Profile Image for Tadiana ✩Night Owl☽.
1,880 reviews22.8k followers
March 8, 2020
Final review: After a multilevel process of reading, commenting and then rereading (see my various updates below), here is the final summation of all my thoughts and feelings about Neverwhere: 4 stars! And read the illustrated version!
Review first posted on Fantasy Literature:

Neverwhere is a novel that improved dramatically for me on reread, which actually was a surprise to me. I originally read it about six years ago when, in an odd twist worthy of London Below, it mysteriously appeared one day on my clunky Kindle 2, without my having ordered it. About a month later it just as mysteriously disappeared again (luckily I had finished it just in time). I was fascinated by the marvelous and imaginative setting of Neverwhere and London Below, but only mildly entertained by the plot, which ― other than the beginning and the end ― I found quite forgettable.

Still, when I was offered the chance to read a 2016 edition of Neverwhere with the “author’s preferred text” and illustrations by Chris Riddell, whose illustrations make Gaiman’s The Sleeper and the Spindle so memorable, I jumped at the chance. It was a wise decision on my part.
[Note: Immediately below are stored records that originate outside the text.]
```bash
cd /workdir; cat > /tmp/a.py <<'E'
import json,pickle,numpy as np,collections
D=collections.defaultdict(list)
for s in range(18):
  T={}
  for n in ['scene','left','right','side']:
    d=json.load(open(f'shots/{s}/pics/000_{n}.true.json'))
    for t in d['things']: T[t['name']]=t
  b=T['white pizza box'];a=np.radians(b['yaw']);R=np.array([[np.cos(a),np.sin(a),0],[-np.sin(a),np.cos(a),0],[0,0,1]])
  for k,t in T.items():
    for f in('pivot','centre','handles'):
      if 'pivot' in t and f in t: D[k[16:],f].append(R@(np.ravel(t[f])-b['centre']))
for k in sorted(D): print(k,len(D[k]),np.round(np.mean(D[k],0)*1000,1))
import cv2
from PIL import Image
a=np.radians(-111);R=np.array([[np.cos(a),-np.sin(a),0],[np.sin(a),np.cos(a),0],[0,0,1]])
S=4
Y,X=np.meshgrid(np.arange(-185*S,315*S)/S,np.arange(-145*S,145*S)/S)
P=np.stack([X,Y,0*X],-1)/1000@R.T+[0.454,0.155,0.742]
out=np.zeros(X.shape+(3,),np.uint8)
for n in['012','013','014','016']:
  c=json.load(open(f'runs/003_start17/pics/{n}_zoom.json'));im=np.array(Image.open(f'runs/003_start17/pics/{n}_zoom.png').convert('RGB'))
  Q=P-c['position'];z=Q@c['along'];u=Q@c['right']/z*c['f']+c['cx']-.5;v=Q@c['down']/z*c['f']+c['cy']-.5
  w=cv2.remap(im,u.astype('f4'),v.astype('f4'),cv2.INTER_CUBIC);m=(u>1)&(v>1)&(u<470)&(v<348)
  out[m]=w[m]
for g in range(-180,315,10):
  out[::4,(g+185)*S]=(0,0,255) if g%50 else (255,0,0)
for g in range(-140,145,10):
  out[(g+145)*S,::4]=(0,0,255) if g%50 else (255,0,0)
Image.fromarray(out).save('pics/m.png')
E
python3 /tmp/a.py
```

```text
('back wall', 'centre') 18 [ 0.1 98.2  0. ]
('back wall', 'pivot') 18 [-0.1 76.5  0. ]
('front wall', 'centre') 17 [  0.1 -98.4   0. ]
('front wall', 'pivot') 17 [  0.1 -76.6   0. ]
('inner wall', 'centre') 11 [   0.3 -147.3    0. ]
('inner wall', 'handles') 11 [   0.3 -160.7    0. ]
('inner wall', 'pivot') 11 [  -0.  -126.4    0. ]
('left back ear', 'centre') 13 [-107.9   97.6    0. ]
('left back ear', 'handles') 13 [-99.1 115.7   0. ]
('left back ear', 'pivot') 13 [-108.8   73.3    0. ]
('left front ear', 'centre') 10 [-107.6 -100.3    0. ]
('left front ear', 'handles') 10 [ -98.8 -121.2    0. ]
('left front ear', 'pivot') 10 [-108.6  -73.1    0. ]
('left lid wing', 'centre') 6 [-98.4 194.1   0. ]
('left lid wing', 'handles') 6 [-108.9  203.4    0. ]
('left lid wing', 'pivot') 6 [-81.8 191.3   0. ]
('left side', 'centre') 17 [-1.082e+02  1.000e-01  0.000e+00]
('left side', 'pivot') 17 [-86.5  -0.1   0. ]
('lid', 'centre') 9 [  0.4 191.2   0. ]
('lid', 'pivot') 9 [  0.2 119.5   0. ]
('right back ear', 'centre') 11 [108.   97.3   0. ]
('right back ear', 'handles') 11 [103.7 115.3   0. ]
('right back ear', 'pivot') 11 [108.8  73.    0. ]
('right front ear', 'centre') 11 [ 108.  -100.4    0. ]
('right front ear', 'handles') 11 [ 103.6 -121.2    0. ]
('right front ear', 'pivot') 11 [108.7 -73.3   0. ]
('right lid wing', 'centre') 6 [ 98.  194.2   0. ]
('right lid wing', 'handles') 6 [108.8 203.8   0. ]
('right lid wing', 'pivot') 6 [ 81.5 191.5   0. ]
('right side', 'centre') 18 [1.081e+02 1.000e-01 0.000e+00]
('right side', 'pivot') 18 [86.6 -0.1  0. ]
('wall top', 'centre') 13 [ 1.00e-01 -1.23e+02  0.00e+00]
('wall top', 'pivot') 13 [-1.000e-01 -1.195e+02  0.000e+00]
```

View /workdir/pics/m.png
Richard Mayhew, the “everyman” character whose impulsive kindness toward a wounded stranger on the street upends his life so dramatically, was a more sympathetic character for me in this reread. He becomes virtually invisible to normal Londoners, like the homeless whose ranks he physically and symbolically joins. Richard takes a chance, following the path of Door, the young girl he saved, down into London Below, a Byzantine setting with a bewildering assortment of fantastically strange characters. The plot is equally disorienting, a labyrinthine quest that takes Richard and his group from one place or contact to another, as Door tries to find out who killed her entire family, and why, and Richard hopes that somehow he’ll be able to regain his normal life in London Above. They’re relentlessly pursued by Croup and Vandemar, a pair of gleefully horrible assassins, whose employer is shrouded in secrecy.

Both the plot and the characters gained clarity and cohesiveness for me on my second read, freeing me to appreciate Gaiman’s wry humor and the intricacies of the story and its setting. I smiled at the family of Lord Portico (despite their tragic fate), who all have portal-related names and the ability to open doors and locks at will. And I understood better the nature of the capricious Marquis de Carabas:
The Marquis de Carabas was not a good man, and he knew himself well enough to be perfectly certain that he was not a brave man. He had long since decided that the world, Above or Below, was a place that wished to be deceived, and, to this end, he had named himself from a lie in a fairy tale, and created himself — his clothes, his manner, his carriage — as a grand joke.
Districts and areas in London become weird characters or morph into something sinister. Hammersmith is a jeweler; Old Bailey (the London Central Criminal Court building) a feather-covered old man who lives on the rooftops; Earl’s Court is really an earl’s court, though an odd one indeed; Knightsbridge (an area of West London named after a crossing of the River Westbourne, now relegated to an underground river) becomes Night’s Bridge, a darkness-shrouded crossing that takes a terrible toll on those who pass. Blackfriars (an area in central London) is the home of the Black Friars, like Brother Sable and Brother Fuliginous. Most interesting to me was the real-world counterpart of the Angel Islington: The Angel, Islington is a historic landmark area (originally an inn called the Angel Hotel) on the corner of Islington High Street and Pentonville Road in Islington, an area of London. (The building is now a bank, but the Angel name has been adopted by an adjacent pub.) This web page is a Google map that links actual London locations to their references in Neverwhere, a fun exercise for those who’ve read this book.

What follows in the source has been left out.